FINANCE minister Patrick Chinamasa faces a herculean task to continue funding government’s unsustainable recurrent expenditure when he pronounces his mid-term fiscal policy review statement soon due to the shrinking fiscal space against growing financial obligations.
By Fidelity Mhlanga
Fears are also abound that the introduction of bond notes will fuel concerns over the country’s business environment which has been in recent years marred by disastrous policies such as the fast-track land reform programme and more recently the indigenisation policy, would make the sitution worse.

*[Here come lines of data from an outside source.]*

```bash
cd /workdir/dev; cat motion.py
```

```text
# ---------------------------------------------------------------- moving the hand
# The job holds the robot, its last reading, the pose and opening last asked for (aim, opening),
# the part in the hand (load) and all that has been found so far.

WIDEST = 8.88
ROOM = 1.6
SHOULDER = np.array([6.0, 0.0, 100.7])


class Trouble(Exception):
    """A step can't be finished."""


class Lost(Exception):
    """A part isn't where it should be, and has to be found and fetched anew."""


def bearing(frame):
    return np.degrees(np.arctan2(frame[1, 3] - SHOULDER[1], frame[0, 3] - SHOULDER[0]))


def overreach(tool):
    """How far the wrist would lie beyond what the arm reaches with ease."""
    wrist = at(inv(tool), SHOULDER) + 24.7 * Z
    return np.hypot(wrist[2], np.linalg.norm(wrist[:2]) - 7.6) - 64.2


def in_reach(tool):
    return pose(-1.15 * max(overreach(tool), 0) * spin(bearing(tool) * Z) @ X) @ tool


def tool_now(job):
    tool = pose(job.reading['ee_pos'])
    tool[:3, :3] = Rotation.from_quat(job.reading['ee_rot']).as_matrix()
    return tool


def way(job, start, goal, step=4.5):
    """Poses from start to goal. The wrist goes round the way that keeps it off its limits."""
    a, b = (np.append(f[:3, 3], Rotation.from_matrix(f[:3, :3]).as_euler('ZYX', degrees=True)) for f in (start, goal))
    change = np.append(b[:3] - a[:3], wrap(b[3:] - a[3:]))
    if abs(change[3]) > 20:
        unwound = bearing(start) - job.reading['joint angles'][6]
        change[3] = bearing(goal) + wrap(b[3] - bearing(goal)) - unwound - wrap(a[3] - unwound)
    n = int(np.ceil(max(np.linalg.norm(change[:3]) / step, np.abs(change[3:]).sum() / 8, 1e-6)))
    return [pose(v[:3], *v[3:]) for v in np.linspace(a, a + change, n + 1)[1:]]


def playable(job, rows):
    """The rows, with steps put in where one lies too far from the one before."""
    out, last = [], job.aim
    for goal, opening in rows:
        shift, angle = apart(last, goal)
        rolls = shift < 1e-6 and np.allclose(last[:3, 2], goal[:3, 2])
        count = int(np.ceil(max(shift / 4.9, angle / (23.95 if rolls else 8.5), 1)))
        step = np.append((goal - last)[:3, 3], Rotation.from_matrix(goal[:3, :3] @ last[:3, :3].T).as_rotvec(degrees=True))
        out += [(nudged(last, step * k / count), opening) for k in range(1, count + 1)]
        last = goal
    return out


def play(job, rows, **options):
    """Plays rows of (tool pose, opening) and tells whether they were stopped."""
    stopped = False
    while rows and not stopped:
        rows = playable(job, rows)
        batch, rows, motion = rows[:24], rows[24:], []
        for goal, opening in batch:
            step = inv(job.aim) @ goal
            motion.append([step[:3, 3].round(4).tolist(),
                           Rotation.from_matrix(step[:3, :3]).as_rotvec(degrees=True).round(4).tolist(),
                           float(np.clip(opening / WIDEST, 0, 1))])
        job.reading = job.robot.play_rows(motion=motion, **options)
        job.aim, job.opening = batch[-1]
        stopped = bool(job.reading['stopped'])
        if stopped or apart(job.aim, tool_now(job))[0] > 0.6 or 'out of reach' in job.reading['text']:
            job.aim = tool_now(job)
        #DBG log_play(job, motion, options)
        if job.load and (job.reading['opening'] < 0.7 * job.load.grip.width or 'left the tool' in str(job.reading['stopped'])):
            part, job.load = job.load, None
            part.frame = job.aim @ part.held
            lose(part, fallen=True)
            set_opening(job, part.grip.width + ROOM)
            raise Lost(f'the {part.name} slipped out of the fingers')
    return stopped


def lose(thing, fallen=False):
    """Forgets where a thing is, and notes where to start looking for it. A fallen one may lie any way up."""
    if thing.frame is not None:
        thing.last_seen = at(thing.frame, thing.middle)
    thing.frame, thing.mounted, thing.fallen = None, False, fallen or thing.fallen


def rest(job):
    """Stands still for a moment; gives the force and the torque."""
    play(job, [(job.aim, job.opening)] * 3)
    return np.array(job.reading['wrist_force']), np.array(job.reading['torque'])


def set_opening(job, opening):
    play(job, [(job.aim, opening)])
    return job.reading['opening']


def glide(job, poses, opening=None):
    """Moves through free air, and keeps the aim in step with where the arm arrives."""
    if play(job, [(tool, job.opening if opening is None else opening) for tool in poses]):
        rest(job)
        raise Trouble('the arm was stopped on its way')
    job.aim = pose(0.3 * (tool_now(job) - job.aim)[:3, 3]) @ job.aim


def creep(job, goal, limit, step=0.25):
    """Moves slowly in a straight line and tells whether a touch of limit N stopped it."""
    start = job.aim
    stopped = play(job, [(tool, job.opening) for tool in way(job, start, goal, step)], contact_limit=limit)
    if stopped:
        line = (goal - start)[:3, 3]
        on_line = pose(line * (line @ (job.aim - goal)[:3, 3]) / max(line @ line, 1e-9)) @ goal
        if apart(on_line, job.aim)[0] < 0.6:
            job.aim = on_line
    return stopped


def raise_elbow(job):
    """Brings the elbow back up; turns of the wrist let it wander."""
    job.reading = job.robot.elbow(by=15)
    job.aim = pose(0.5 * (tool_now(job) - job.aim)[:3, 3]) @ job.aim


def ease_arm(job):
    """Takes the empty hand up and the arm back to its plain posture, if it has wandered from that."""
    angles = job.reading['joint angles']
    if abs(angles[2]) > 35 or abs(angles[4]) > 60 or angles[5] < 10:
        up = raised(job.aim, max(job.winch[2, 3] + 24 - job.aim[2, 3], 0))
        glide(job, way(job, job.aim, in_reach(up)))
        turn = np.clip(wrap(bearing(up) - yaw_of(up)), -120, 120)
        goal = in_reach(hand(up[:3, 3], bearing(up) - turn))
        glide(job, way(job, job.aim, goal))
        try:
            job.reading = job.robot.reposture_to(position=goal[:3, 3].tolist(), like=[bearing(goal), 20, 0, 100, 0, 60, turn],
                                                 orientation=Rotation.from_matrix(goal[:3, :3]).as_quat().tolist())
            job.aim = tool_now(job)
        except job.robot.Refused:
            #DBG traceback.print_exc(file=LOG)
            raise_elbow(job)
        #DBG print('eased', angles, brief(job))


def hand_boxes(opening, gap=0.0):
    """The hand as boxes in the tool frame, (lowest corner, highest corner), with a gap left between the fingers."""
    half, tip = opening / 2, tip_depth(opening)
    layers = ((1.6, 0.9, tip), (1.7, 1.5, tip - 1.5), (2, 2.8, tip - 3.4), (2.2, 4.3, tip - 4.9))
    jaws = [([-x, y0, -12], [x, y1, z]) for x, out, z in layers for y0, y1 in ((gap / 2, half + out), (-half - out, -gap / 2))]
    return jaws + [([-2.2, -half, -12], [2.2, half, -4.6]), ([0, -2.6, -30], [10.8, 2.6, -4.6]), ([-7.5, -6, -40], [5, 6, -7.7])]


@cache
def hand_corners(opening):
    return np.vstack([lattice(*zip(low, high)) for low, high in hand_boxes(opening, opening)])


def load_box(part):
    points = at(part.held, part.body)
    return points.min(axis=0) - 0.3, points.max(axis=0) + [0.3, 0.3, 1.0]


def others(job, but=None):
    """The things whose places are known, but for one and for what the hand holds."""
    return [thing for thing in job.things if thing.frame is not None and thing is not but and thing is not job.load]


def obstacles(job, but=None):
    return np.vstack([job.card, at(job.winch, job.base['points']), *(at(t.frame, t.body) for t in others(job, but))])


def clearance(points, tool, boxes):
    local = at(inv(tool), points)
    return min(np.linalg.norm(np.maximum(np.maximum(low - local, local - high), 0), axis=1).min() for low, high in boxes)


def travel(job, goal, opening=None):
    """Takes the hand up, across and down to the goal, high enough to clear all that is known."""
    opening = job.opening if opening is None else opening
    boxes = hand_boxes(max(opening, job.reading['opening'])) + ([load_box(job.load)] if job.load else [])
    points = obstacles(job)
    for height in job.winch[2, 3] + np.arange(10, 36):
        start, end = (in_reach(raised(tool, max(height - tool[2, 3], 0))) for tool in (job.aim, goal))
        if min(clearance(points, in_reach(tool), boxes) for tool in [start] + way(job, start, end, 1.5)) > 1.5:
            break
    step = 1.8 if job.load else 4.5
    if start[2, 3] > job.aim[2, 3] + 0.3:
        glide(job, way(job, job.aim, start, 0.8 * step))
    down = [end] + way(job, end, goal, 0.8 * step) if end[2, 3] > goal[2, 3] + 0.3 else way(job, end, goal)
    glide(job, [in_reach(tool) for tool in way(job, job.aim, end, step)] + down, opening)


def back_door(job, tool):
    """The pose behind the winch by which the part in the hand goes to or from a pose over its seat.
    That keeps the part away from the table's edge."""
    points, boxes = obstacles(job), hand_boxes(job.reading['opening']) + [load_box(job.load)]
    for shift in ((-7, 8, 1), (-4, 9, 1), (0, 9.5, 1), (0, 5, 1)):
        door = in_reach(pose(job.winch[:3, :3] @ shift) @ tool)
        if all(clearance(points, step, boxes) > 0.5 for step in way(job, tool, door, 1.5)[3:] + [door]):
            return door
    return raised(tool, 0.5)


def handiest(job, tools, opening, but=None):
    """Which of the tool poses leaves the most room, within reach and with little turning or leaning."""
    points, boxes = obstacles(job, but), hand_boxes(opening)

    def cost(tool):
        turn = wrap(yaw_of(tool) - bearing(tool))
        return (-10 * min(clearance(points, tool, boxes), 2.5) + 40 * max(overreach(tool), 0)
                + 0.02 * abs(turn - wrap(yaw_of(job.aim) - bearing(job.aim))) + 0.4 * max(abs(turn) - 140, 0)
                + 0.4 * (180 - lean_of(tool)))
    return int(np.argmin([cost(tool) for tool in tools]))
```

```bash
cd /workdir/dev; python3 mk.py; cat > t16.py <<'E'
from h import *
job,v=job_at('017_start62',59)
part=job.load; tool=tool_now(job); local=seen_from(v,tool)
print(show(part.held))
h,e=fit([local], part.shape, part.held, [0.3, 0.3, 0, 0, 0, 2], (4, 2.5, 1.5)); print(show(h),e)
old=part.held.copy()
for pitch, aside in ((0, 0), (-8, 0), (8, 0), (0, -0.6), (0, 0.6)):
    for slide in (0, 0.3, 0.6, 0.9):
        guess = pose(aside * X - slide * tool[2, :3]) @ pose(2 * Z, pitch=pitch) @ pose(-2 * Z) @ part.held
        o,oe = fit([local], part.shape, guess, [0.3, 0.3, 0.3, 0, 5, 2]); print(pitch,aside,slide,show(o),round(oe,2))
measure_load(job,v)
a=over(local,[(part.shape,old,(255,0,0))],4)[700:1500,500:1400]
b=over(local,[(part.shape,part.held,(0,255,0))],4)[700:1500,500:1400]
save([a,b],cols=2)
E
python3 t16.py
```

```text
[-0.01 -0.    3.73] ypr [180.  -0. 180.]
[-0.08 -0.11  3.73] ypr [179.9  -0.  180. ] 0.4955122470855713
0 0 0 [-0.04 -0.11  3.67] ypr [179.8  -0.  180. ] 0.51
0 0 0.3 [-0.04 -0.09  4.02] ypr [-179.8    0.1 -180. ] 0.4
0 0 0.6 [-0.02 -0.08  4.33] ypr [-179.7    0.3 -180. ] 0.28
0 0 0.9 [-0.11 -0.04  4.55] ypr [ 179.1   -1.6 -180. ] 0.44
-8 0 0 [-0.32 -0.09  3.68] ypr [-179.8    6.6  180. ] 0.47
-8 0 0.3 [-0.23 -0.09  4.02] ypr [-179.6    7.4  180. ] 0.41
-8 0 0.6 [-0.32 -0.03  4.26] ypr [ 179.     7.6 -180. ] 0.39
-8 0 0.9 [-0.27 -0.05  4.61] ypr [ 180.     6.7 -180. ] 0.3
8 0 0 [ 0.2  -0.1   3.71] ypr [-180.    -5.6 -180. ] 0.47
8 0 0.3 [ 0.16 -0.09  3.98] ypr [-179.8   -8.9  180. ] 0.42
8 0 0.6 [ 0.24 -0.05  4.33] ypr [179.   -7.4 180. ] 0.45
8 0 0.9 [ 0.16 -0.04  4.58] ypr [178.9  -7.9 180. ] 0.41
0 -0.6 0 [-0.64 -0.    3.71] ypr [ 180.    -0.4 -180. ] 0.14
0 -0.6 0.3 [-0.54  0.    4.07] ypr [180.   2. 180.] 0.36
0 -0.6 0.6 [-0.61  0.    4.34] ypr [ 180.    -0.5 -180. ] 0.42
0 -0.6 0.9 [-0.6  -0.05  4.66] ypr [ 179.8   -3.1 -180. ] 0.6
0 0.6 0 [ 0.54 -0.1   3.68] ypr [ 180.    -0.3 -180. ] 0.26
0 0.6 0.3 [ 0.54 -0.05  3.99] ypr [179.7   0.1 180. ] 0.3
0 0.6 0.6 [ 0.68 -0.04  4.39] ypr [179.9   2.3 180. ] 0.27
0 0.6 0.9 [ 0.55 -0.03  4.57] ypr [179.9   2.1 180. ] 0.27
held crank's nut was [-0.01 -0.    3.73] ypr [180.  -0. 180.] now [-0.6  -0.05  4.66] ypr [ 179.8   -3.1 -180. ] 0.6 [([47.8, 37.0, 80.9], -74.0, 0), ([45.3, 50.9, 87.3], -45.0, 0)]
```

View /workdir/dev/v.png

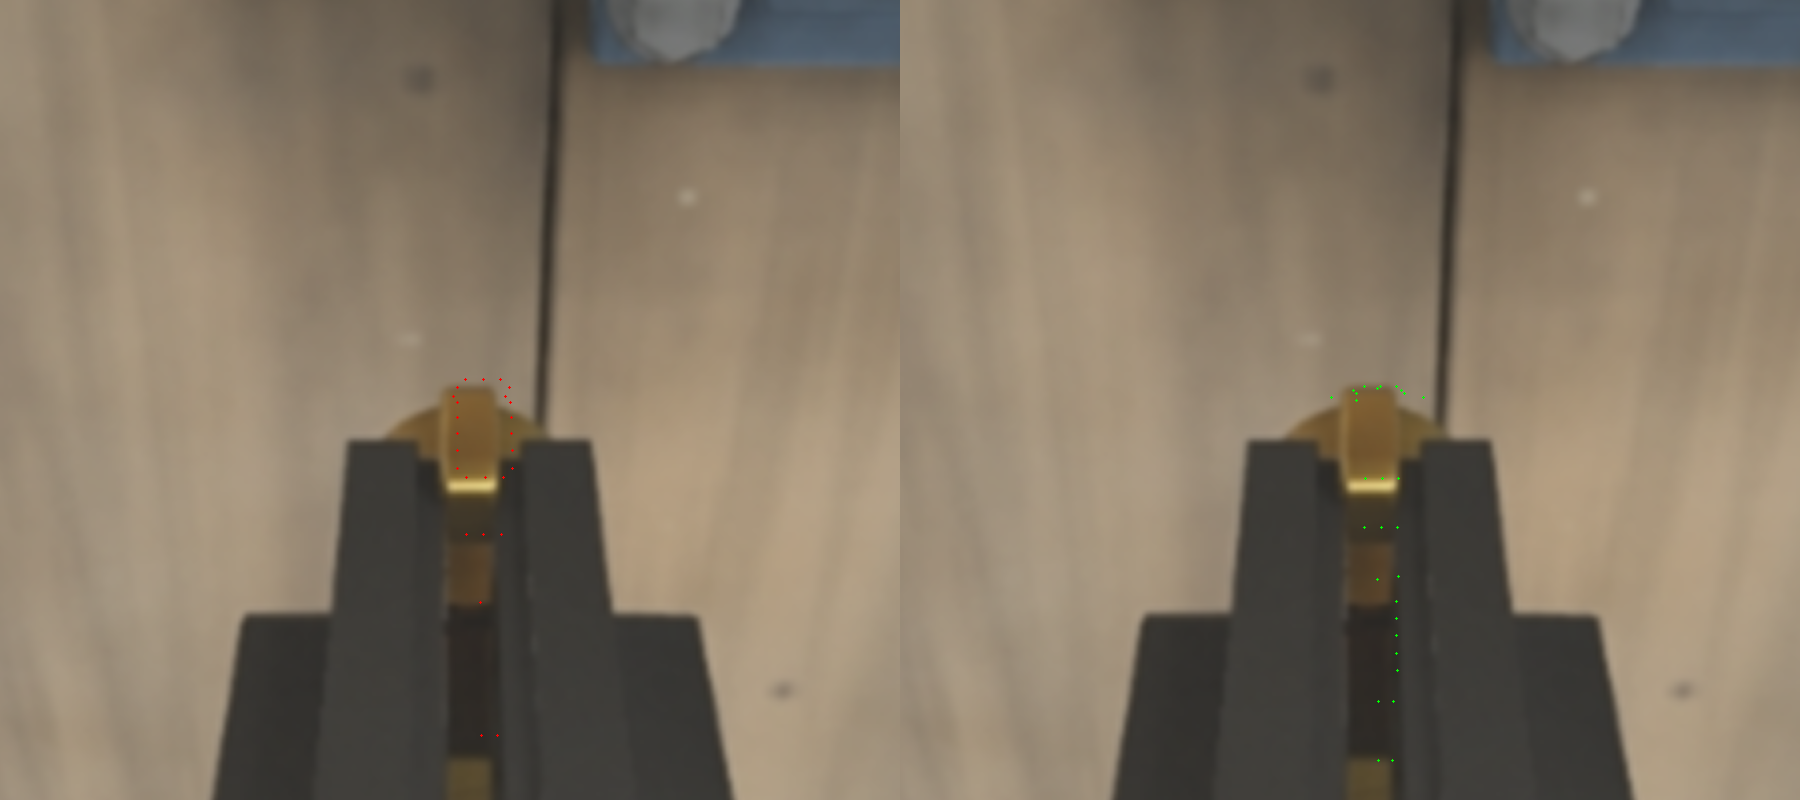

Already, government is struggling to timeously pay its 550 000-strong civil service, which gobbles more than US$200 million per month, due to poor revenue inflows, amid indications that this year’s projected growth rate of 2,7% will not be met.
The mid-year fiscal and monetary policy reviews come at a time the economy continues to falter as many companies close shop with statistics showing that nearly 150 companies folded in the second quarter of 2016.
Job losses and company closures have been profoundly felt by the taxman who has failed to generate adequate revenue as evidenced by a 9% slump in collection in the first half of 2016.
Due to increased informalisation of the economy, the tax collector is now tasked with formulating and implementing feasible strategies to tax the informal sector.
Former Economic Planning minister and Economist Tapiwa Mashakada said Chinamasa must repeal the toxic indeginisation legislation which has dragged down Foreign Direct Investment inflows from US$545 million in 2014 to US$421 million last year, representing a 23% drop.
This pales in comparison to other countries in the region with Mozambique receiving US$3,7 billion in FDI, Zambia (US$1,7 billion) and South Africa (US$1,8 billion) which is more than three times Zimbabwe’s paltry inflows.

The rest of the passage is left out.